荀玄微逗弄著兔兒的動作頓了頓,同樣輕描淡寫地回應,“在南苑養傷。”
和白蟬的說辭對上了。
但‘養傷’二字,讓阮朝汐的心裡一沉。她想起了黑暗中砸下的雜物箱籠,耳邊的悶哼。
“傷到何處了?”她坐直身,“傷得可嚴重?”
荀玄微並不隱瞞她,長指緩緩撫摸著兔兒脊背處的硬毛,“傷在小腿,人動彈不了,傷勢麽……雖不算輕微,也不算重,還輪不到孔大醫出手。莫聞錚在南苑替他治著。”
銀竹捧來一壺清酒,兩個玉杯。“郎君,酒來了。”
“送去小院。”
荀玄微起身,“主院四處修繕,滿地碎石,無處落腳。只有頭頂一輪秋月可入眼。小院那處倒是已經好了,景致尚可一觀。”當先移步,示意阮朝汐跟上。
阮朝汐坐在原處沒動。
荀玄微說話向來含蓄,做事多有深意,說一句賞月,前頭不知有什麽事等著她。
她不喜歡被人牽引著走,仿佛撞上蛛網的小蟲四處掙扎,而獵捕者躲在暗處。她更不喜歡含糊曖昧,索性單刀直入,當面問個乾脆明白,一刀死了也好過自己心裡胡亂猜度,鈍刀子割肉的死法。
阮朝汐摸了摸兔兒的長毛,抓著耳朵放回籠子裡,直截了當地談起那夜的事。
“這次奔走豫北,都是我一人的主意,要罰也只需罰我一個。我只有一句話好說,我和荀九郎性情不投,相差甚遠,他不知我,我不喜他。罰我可以,荀九郎不是我的良人,我不嫁他。”
她打定了破釜沉舟的心思,說出口的一番語直且硬,斬釘截鐵,毫無女子通常的委婉迂回,仿佛武將不披甲就上了戰場,手裡一柄長矛不管不顧地往前扎,不是對方見血就是自己見血,做好了最糟糕的準備。
荀玄微的回應卻出乎她的意料。
既不驚愕,又不嗔怒。接下了她的迎頭直擊,反倒衝她微笑了下。
“你不必多想,此事已經作罷了。你阮家長兄過兩日便會過來,和我當面詳談此事。”
阮朝汐原本冷冰冰瞧著青石地,直到聽到了‘作罷’兩個字,視線才震驚地抬起。
她擺出破釜沉舟的姿態,荀玄微卻仿佛今日心情極好,隔著小籠撫弄著兔兒,眸光顯出溫柔,唇邊噙著放松淺笑,一副極好說話的樣子。

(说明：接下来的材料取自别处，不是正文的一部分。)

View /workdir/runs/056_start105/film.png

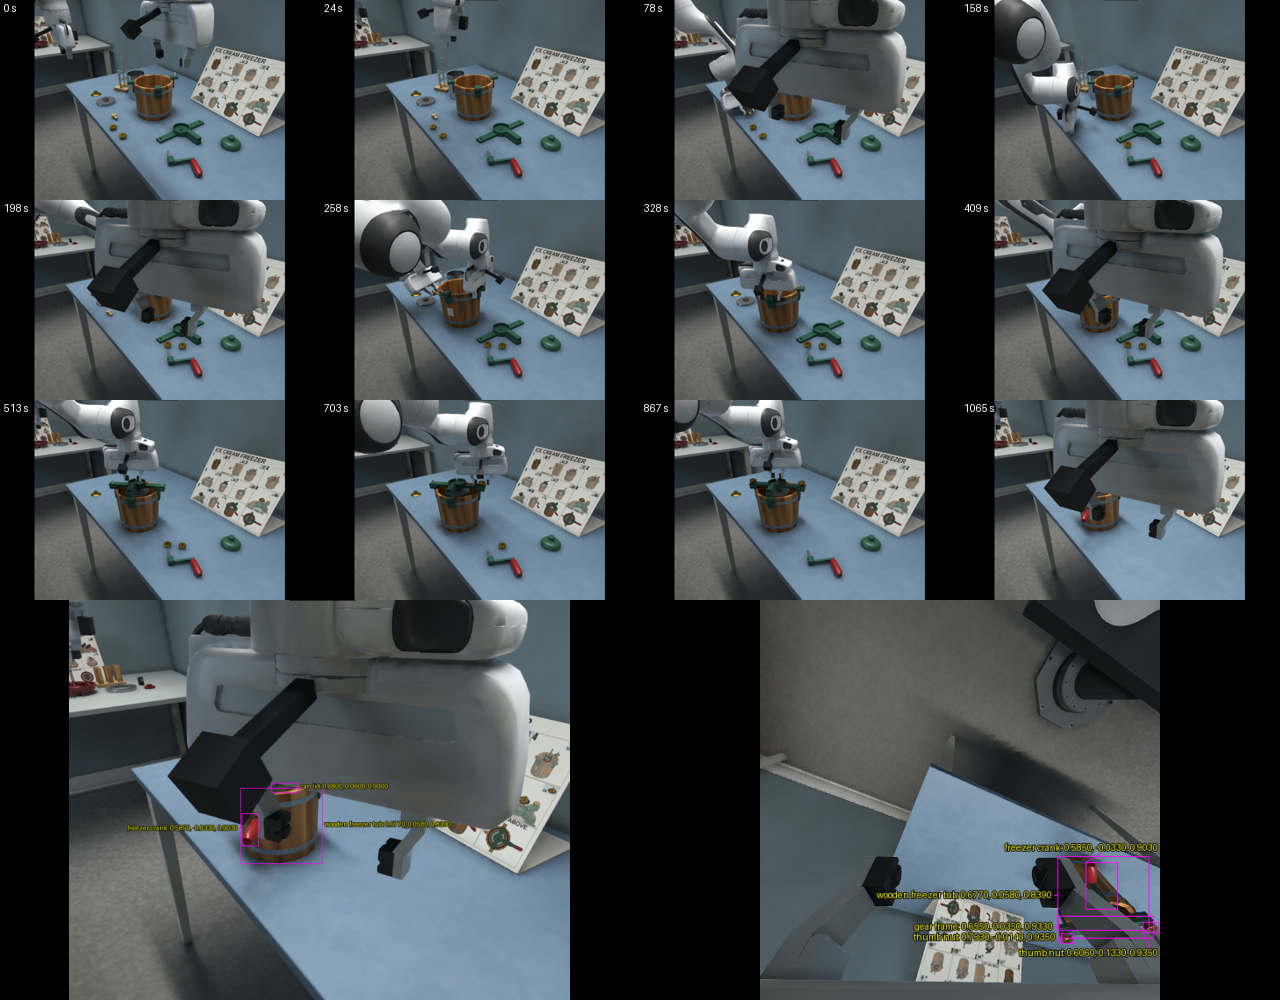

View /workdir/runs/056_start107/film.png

“你不喜他,為了躲避這樁婚事不惜奔了豫北,難道我還能勉強你出嫁?兩姓通婚,為了宗族長久交好,何至於兩邊結成怨偶。在荀氏壁時,我已經和阮郎當面談過。你既然不喜我家九郎,那這場婚事——就此作罷了。”
第二次從他口中聽到‘作罷’,說得輕松暢意,仿佛悔婚是一件小事。
阮朝汐進來時,自以為在小院長廊裡吹夠了風,吹得心裡清醒明白。進了書房後,才坐不過一刻鍾,頭暈目眩的感覺又出現了。
她坐在小榻邊,雙手垂攏,目光往下,盯著籠子裡兔兒粉色的鼻尖,烏亮的眸子對著裡面溜圓的小眼睛,半天沒說一個字。
籠子鐵門被打開了。荀玄微把兔兒又取出來,提著長耳朵放回她膝頭。
“好了,心事說出來就好。如今可願意隨我去小院裡賞月了?我應諾你一句,只要能說與你聽的,知無不言。”
阮朝汐帶著重重疑慮迷惑,跟在身後,出了書房,順著長簷回廊進了小院。
月色下的白沙庭院果然有別樣意境。
銀竹已經鋪好了細簟席,中間放置食案,四把酒壺依次擺放,酒香傳入鼻下。
荀玄微舉杯倒酒,示意阮朝汐坐過去。
阮朝汐整理長裙擺,姿勢極端正筆直,以聆聽教訓的姿態跪坐在對面的細簟席上。
這種細簟製的坐具她在書房裡坐慣了,沒想到今晚的簟席居然真的只是薄薄一層竹席,下面沒有填充棉物。才坐下去,席面下細小的砂石咯得她膝蓋生疼。她無聲地抽了口氣,強忍著沒動。
荀玄微撩袍坐下,笑睨了一眼過來,“此處除了你我二人,並無旁人,你竟還坐得如此端正?怕沈夫人過來打你手板麽?”
阮朝汐回瞄一眼。對面坐得隨性,倚著楓樹屈膝而坐,廣袖垂落沙地上。
她默默腹誹,“就算他無禮箕坐,沈夫人自然不敢過來打他手板的……”動了動,換了個舒服些的姿勢,盤膝坐在細簟席上,仔細拍去裙擺的細沙,長裙遮住膝蓋和腿腳。
咯得生疼而不自覺蹙起的眉心舒展開來。
對面遞來一杯酒。
阮朝汐接在手裡,打量了玉杯大小,普通的二兩杯。“荀三兄,你知道的,我酒量不大好。”說著就要把酒杯放回盤中。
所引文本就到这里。